Journal of Plasma Physics ◽

10.1017/s0022377820001221 ◽

2020 ◽

Vol 86 (5) ◽

Author(s):

Emanuele Papini ◽

Antonio Cicone ◽

Mirko Piersanti ◽

Luca Franci ◽

Petr Hellinger ◽

...

Keyword(s):

Numerical Simulations ◽

Complex Dynamics ◽

Spatial Scales ◽

Plasma Turbulence ◽

Astrophysical Plasmas ◽

Plasma Dynamics ◽

New Approach ◽

Particle In Cell ◽

Multidimensional Signals ◽

Iterative Filtering

Turbulent space and astrophysical plasmas exhibit a complex dynamics, which involves nonlinear coupling across different temporal and spatial scales. There is growing evidence that impulsive events, such as magnetic reconnection instabilities, lead to a spatially localized enhancement of energy dissipation, thus speeding up the energy transfer at small scales. Capturing such a diverse dynamics is challenging. Here, we employ the Multidimensional Iterative Filtering (MIF) method, a novel technique for the analysis of non-stationary multidimensional signals.

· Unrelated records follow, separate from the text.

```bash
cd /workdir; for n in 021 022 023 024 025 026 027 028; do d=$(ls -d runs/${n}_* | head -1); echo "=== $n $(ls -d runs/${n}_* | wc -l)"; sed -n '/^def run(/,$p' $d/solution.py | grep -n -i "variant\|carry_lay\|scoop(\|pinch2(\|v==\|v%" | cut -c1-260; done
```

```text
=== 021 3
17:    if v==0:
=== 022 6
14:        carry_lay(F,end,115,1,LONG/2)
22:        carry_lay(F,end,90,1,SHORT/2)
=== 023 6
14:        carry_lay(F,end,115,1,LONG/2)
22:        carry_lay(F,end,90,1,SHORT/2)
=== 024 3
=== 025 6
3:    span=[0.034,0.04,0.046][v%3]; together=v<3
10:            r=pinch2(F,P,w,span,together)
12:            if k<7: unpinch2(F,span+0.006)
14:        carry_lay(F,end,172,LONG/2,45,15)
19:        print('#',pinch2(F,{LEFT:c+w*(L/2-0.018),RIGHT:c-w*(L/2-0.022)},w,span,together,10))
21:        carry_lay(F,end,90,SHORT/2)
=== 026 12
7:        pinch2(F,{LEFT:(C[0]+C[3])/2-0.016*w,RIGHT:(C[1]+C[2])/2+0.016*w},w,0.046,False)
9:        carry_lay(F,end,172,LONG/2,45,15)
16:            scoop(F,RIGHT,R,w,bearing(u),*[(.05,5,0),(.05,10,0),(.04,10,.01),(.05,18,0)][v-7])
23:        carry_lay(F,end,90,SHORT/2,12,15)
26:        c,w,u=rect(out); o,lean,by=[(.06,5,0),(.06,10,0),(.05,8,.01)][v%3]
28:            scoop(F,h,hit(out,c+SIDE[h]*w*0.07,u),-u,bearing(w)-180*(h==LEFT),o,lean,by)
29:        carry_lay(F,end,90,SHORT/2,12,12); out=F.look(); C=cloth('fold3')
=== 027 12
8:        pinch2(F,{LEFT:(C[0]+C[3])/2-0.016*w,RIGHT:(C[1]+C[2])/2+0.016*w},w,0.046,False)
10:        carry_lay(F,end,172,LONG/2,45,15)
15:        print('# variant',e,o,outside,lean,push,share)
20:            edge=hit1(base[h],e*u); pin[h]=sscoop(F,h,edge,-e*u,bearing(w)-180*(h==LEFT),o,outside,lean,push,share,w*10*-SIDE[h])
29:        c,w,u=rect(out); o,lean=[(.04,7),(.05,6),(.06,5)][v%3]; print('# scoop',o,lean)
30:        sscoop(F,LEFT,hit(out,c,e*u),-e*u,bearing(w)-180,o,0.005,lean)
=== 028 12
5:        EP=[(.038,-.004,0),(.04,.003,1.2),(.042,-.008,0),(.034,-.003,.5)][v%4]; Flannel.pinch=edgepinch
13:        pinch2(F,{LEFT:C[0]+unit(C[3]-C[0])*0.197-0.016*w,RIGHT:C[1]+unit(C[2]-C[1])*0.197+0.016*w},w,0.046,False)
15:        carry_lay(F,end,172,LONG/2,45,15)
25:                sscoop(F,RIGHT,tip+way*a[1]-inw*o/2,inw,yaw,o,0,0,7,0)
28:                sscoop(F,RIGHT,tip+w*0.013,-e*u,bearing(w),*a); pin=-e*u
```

Unlike other traditional methods (e.g. based on Fourier or wavelet decomposition), MIF does not require any previous assumption on the functional form of the signal to be identified. Using MIF, we carry out a multiscale analysis of Hall-magnetohydrodynamic (HMHD) and hybrid particle-in-cell (HPIC) numerical simulations of decaying plasma turbulence. The results assess the ability of MIF to spatially identify and separate the different scales (the MHD inertial range, the sub-ion kinetic and the dissipation scales) of the plasma dynamics. Furthermore, MIF decomposition allows localized current structures to be detected and their contribution to the statistical and spectral properties of turbulence to be characterized. Overall, MIF arises as a very promising technique for the study of turbulent plasma environments.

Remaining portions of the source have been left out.